I can't remember. It may have been two months, but. But I think it was really more like four or five weeks. Governor Ivey asked us to do it, and that's what we did.
We met outside. We. We put people, separated people. It was a. It was a prudent thing to do. It was a prudent thing to do. And,
and, you know, if it had been done better in some places,
like New York, maybe some elderly people wouldn't have died. But they, they, they. These things,
they're. They're pretty common sense. Now, some of the other stuff that went along with it. No, no, not at all.
And some of the things that we now know to be true were not right. But,
you know, in an outbreak, you got to be prudent and you got to do some separating and you got to fix that. And we did probably half good and half bad, if you want to be just real honest about it.

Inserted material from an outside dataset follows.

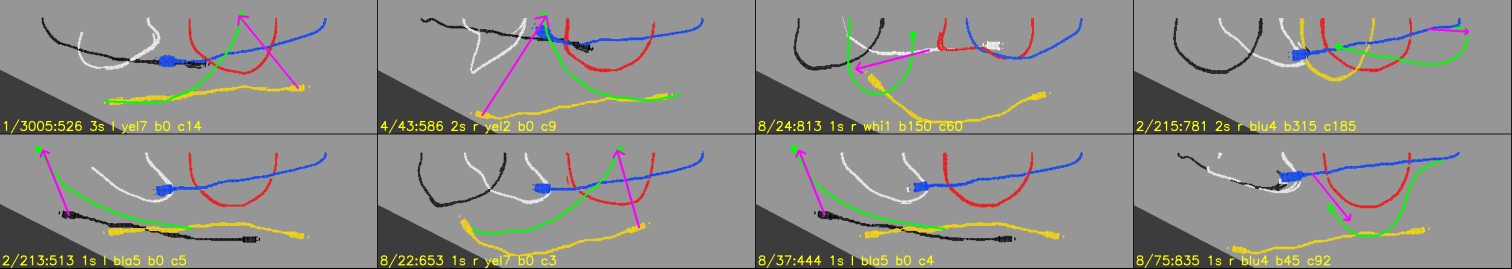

Not political, just real honest about it. We did some really good stuff, and we did some really stupid stuff because we got all up into our politics,
and we probably shouldn't have done some of those. Those things, and we probably should have done some of the things we did well, better.
But, you know, in an outbreak, it's important to do the right thing. And so that seems reasonable too, doesn't it? And when I read this, when I read this God saying it, it's almost like he's, he's kind of coming into our time and telling us the same thing.
Have things really changed in 3500 years all that much? Well, not really. You know,
fathers need to be fathers of children.
Don't take anything from a person that's going to really destroy their life because they owe you money.
Kill the kidnappers and you know, if we have an outbreak,
probably ought to do some separate, you know,
probably ought to make sure that we don't pass it along to everybody.
Makes, makes really good sense.
As you.
Go today, I pray that the Lord.
Will bless you and keep you, that he'll make his face to shine upon you and that he will give you hope and peace today in Jesus name.